In 21st Century America, a victim of crime can’t lodge an accusation without risking the full glare of the profit-driven media. The police can’t do their jobs without the full weight of America’s credulous and ill-trained amateur detectives (equipped with all of the experience that CSI and Law and Order affords) being brought to bear. Prosecutors can’t make considered decisions without Nancy Grace and her acolytes demanding their version of appropriate action. While the internet is alive with suggestions, demands, and petitions that aim to fix “the problem”, the real issues of the Anthony case (and Willingham before) go unattended. The justice system is not an entertainment vehicle; let’s work to take the media whores off the street.

The Rational Middle is listening…

3 thoughts on “Caylee Anthony In Perspective

  1. Thanks for the attention on this subject. My wife is one of those outraged by the acquittal and I have been looking for some ideas on how to discuss this with her in an objective, unemotional way.

    It’s kind of strange how people react to this sort of thing. I mean, there are something like 6 million children that starve to death every year and there is never any justice for them. They die in total anonymity after years of suffering, but no one is ever brought to justce for this tragedy. Then one American girl dies and everyone freaks out. I guess if the media spent as much time focused on even a small part of the tragic deaths that happen every day it would cease to become a source of income for them because Americans would become bored with it pretty quickly.

  2. Another great writing from the Rational Middle. I concur on your assessment of the media whores and I concur on Carver’s jury assessment. I am one of those who got caught up in the case and from what I saw through the media; I thought it was a slam dunk conviction. Even though, I have an education, my wife was a paralegal and I am suspicious by nature, I thought the Prosecution proved she was guilty of some type of murder. Then, I started to think of what I had been able to see versus what the jury was able to use to make their decision.

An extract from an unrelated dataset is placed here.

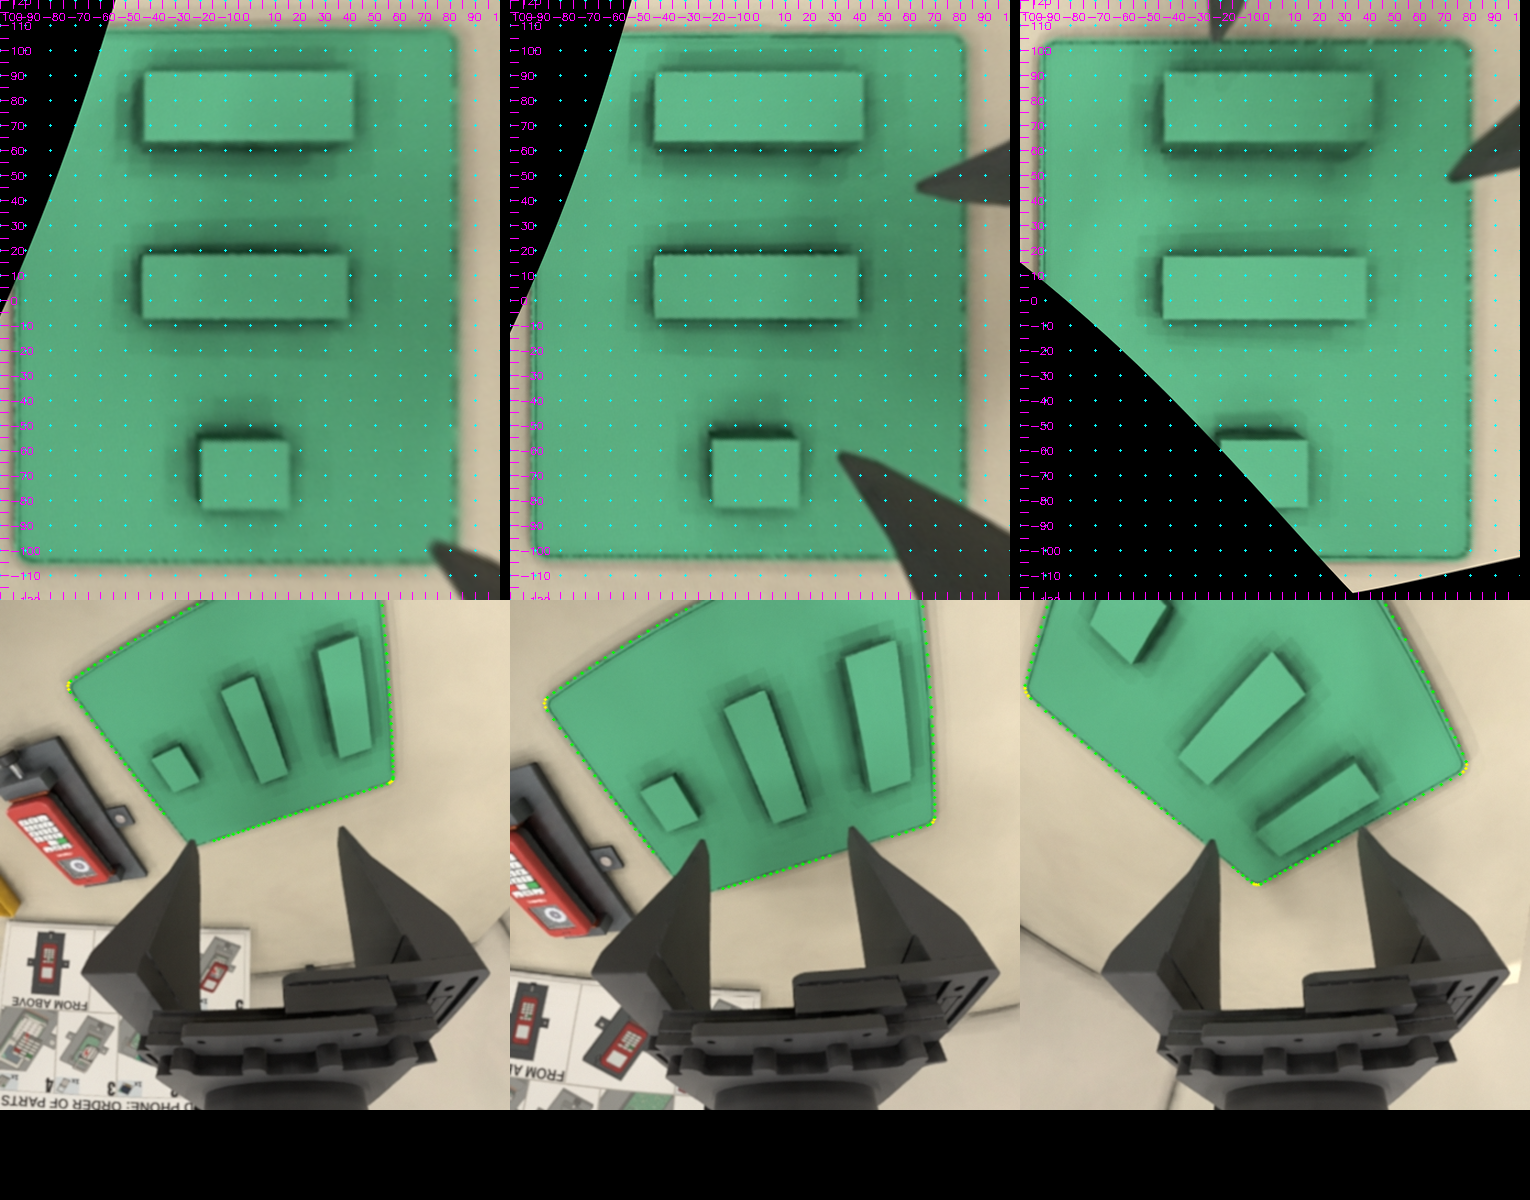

Maybe it is not the media or the juries, but maybe it is all the little things that have crept into our legal system over the years. One of them is allowing cameras into the court another would be what Carver wrote about the way we select juries. I’m sure there are at least 10 or 12 people in every district that are smart enough to understand the BS that attorneys try to pull off and that can be fair and honest. But, I know most people cannot take off the time for a trial. So, we get the people who are in between jobs or people who fit the perfect demographic the Defense can bargain with the Prosecution. Also, I’m not so sure the Prosecution wasn’t playing to the cameras where the Defense was playing to the jury. I guess I’m skewed by what I was fed by the media. But it has been fun watching the media tip toe around this to not hurt their cash cow. Mark Oldham

  3. I think it’s time to consider how juries are selected. I agree the media circuses that arises from high profile cases sours our judicial system, however, the basic incompetence of a jury of uneducated (in the law) individuals has to be considered.
    When lawyers (both prosecution and defense) can weed out those potential jurors that may be inclined to actually evaluate the evidence in an unbiased way and go with those that are more inclined to be swayed by an emotional appeal.
    Certain professions are very likely to be dismissed – people associated with the legal profession, doctors, teachers, policemen,scientists etc., thus resulting in a fair number of morons on the jury subject to irrational emotional judgments. People that can accept an abduction by aliens defense as constituting reasonable doubt.
    Until that is addressed we will continue to see miscarriages of justice as was demonstrated in the Anthony trial.